Аня опаздывала. Всё потому, что воспитка Вадика сегодня все утро выносила ей мозг. Аня кое-как от неё отделалась, получив вслед клеймо нерадивой молодой мамашки, что растит дебила. Но лучше уж так, чем всплывет правда, тогда Вадика могут и в детский дом забрать. А этого она не могла допустить. По «закону подлости» автобус ушел перед носом.
Аня теребила пуговицу на пальто — дурная привычка, но грызть ногти еще хуже.
Пальто не по размеру мешковато висело на узких плечах, зато это было кашемировое, отцовское пальто, чудом сбережённое из прошлой жизни. Оно хранило в себе запахи дорогих сигар и парфюма — едва уловимые ароматы прошлого. Раньше в этом пальто Аня выглядела нелепо, а сейчас такой крой вошел в тренд, и со спины она вполне могла сойти за современную модницу.

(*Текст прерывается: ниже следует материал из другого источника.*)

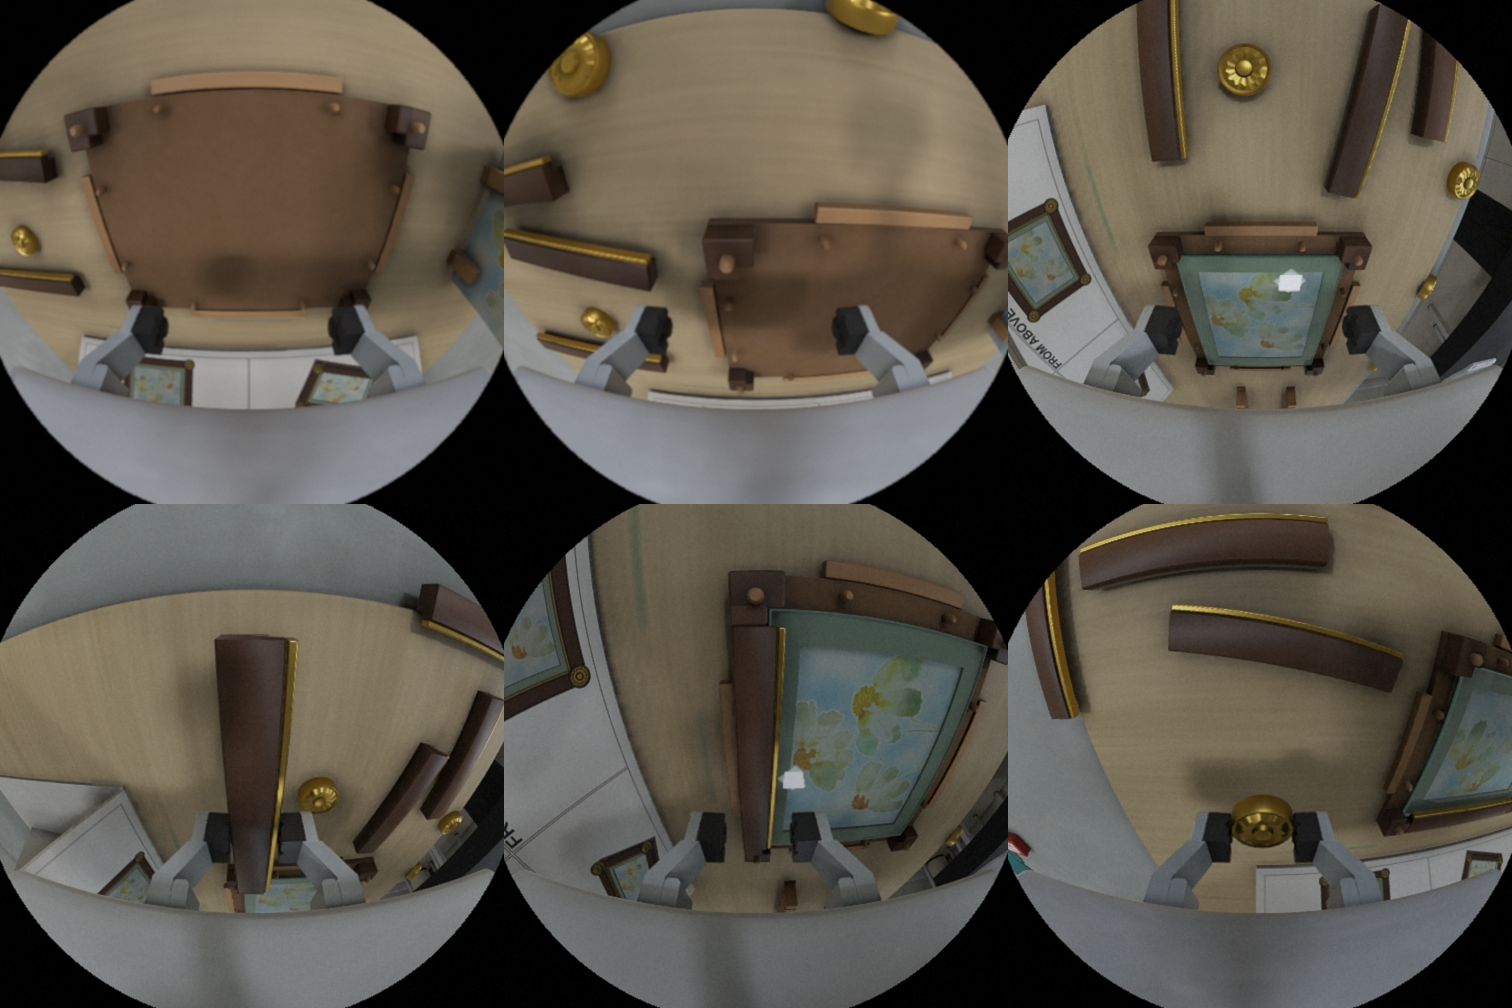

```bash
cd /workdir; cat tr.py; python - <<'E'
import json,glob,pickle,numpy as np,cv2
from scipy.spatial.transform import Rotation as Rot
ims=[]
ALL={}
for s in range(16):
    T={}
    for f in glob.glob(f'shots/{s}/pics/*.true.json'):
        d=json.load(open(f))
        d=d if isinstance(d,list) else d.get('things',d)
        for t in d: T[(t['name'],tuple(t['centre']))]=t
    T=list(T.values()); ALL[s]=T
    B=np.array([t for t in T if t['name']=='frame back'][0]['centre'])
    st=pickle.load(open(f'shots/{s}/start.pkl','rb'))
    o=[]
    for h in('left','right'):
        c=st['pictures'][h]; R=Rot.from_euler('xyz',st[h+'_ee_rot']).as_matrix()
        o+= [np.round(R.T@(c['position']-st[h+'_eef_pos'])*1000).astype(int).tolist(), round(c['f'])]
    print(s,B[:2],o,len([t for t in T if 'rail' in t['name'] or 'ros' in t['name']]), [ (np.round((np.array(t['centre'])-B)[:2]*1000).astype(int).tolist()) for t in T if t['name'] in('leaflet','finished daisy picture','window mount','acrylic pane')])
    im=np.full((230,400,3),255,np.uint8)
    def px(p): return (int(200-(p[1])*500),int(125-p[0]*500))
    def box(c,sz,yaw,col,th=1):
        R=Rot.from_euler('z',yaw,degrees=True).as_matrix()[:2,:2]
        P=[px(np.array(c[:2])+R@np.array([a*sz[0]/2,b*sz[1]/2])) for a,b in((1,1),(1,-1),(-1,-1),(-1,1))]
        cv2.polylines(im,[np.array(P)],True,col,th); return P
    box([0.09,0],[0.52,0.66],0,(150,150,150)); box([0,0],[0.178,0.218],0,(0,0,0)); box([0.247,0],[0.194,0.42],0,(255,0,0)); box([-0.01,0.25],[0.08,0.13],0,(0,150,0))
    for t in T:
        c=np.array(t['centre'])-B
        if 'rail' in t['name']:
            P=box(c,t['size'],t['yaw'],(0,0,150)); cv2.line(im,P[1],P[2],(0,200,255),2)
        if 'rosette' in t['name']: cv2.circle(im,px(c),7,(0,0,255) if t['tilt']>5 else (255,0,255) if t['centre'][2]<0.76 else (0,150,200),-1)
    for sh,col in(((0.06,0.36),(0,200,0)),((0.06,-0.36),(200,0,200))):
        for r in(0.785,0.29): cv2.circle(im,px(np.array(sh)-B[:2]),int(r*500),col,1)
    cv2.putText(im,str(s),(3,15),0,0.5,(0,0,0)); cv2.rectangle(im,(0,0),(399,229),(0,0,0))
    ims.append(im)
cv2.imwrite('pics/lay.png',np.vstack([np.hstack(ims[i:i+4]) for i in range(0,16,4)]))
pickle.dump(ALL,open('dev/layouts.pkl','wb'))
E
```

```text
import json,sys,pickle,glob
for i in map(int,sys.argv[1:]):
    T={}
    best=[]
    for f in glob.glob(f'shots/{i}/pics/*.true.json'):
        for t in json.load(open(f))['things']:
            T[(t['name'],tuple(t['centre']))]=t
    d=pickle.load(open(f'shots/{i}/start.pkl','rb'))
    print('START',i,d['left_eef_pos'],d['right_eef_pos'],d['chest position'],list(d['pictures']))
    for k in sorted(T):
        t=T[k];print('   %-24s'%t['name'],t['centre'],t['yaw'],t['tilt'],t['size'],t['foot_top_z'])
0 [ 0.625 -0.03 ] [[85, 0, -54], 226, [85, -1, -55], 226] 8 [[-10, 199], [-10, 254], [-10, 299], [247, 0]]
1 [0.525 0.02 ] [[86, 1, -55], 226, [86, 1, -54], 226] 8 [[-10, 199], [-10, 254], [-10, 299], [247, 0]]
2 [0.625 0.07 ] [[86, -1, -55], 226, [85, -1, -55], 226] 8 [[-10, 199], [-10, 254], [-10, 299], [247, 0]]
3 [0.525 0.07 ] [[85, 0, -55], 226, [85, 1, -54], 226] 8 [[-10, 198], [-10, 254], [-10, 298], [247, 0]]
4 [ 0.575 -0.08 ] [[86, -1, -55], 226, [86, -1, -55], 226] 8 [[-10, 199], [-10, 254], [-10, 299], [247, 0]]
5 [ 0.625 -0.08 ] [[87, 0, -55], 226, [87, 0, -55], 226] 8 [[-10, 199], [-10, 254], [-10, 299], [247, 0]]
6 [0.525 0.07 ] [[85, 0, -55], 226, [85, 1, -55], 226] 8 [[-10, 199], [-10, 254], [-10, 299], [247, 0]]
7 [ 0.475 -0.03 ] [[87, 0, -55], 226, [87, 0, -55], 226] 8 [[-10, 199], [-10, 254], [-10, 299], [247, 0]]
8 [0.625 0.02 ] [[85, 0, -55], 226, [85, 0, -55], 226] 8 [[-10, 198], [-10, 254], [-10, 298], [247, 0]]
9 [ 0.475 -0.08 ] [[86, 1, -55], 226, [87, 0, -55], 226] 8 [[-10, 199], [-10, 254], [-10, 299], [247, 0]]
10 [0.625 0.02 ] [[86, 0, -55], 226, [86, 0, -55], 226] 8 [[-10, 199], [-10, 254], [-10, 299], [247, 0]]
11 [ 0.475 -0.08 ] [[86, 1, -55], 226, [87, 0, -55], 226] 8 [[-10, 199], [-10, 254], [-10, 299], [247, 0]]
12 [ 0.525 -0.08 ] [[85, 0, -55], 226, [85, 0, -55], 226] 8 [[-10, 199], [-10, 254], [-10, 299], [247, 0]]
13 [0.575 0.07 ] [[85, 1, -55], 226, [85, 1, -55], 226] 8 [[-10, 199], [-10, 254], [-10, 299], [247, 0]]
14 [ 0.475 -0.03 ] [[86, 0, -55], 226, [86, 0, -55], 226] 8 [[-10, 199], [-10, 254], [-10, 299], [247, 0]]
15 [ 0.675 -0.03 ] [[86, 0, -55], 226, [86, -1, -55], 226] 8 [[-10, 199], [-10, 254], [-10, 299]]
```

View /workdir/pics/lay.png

Дотеребилась — пуговица осталась в холодных пальцах. Аня положила её в карман. Старенькое пальто распахнулось, открыв грудь холодному ветру.
Сделалось зябко, Аня поежилась, запахнулась, скрестив руки на груди. Железная конструкция с выбитыми стеклами на месте остановки не защищала от ветра. Летом радовались новым, стеклянным остановкам с рекламой шампуня против перхоти. Но и месяца не прошло, как всё раздолбали. Остались рожки да ножки.